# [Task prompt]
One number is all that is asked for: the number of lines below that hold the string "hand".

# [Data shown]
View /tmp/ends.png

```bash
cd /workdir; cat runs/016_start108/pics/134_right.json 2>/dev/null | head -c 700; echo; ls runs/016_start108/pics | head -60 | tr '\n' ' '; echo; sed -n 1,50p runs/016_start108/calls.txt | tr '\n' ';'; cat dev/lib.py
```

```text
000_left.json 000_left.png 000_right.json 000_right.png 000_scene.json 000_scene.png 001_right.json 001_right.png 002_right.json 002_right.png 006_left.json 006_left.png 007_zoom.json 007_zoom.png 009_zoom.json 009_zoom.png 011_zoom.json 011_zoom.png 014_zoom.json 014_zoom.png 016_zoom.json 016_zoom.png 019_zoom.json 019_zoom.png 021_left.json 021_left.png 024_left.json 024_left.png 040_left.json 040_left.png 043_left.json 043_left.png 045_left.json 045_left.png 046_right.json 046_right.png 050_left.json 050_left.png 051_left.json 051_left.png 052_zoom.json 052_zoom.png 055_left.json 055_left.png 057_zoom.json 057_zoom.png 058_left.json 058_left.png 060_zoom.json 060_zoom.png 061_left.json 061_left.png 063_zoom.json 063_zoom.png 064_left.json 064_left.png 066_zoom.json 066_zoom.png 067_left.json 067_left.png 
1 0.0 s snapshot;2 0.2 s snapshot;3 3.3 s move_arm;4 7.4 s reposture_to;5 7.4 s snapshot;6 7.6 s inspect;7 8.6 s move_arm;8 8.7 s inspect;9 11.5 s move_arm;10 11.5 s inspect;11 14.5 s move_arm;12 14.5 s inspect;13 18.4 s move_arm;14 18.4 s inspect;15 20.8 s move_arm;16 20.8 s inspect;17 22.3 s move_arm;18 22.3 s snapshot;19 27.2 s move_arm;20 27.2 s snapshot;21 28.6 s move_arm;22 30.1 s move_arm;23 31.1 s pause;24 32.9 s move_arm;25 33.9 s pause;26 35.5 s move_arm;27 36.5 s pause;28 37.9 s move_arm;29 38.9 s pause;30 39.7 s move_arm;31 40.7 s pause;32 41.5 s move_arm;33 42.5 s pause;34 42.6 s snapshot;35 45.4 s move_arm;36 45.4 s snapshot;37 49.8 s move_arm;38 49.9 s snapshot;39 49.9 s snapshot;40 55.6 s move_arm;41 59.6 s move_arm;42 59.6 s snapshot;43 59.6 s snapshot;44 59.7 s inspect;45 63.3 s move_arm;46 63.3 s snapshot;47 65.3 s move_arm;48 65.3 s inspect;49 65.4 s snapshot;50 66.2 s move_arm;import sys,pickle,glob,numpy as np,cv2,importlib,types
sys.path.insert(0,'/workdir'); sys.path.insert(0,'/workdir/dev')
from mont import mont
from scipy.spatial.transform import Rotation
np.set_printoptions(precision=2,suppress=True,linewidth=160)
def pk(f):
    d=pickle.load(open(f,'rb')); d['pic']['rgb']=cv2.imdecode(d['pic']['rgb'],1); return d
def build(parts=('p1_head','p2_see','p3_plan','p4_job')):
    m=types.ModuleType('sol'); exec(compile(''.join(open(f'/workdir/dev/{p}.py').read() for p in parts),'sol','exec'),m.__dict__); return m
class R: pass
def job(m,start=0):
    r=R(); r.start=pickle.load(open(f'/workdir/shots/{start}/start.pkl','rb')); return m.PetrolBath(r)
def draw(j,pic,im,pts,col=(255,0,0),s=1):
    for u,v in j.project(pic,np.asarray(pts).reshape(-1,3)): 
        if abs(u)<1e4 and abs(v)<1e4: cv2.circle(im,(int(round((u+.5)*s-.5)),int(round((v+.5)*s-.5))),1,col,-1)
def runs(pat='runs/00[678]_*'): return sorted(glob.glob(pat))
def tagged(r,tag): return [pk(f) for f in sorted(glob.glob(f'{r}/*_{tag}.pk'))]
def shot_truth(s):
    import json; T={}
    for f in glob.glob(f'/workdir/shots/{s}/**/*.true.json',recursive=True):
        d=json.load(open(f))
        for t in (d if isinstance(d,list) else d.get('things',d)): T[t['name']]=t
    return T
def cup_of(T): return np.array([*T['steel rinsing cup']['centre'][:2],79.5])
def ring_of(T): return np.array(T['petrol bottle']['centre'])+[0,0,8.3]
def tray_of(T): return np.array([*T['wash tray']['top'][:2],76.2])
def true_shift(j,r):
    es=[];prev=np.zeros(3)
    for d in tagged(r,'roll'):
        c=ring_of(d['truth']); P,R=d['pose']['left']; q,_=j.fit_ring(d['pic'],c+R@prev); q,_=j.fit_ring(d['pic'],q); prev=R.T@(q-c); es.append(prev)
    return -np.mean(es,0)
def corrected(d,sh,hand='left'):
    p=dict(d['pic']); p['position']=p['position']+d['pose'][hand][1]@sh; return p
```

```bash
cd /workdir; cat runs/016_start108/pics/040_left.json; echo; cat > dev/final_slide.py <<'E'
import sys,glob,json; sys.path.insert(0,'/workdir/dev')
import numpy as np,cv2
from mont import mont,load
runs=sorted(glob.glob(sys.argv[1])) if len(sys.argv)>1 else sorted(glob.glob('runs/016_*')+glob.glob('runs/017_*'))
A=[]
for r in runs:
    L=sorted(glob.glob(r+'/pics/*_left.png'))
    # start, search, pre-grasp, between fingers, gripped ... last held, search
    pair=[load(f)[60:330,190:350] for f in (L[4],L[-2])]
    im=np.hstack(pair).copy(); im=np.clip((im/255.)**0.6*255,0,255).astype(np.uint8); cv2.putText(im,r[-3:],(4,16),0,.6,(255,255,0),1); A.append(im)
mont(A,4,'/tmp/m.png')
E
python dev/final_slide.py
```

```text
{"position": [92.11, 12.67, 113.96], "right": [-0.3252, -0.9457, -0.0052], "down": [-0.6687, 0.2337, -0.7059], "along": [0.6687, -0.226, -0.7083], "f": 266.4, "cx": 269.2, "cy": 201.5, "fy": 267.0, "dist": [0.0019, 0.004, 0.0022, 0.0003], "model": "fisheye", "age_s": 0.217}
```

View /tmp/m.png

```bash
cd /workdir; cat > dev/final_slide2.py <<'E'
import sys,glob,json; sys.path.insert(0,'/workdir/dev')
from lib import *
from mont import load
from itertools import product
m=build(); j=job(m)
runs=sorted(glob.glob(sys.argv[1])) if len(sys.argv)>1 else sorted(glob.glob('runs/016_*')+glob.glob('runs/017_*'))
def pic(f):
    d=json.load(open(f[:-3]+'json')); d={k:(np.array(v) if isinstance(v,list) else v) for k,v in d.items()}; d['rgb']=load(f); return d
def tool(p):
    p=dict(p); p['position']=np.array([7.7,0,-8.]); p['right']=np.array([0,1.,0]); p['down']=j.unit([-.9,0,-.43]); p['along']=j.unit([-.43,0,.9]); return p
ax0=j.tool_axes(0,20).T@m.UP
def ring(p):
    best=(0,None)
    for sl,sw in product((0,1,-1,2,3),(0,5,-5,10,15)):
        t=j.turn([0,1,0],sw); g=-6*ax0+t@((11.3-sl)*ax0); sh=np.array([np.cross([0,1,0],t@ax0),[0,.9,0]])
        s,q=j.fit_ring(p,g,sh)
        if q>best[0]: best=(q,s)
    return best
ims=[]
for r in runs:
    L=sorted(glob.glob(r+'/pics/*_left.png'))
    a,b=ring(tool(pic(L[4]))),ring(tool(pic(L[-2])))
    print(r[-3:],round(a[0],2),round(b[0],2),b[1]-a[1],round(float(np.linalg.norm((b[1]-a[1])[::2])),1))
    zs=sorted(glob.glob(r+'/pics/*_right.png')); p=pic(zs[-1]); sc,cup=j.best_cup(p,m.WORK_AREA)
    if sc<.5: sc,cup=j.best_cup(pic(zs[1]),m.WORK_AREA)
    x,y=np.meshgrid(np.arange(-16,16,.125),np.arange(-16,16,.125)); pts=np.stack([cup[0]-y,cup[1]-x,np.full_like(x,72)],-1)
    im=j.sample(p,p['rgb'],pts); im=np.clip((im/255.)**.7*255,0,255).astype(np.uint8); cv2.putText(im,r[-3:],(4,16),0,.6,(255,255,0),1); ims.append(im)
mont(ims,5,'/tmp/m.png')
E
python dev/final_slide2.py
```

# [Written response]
2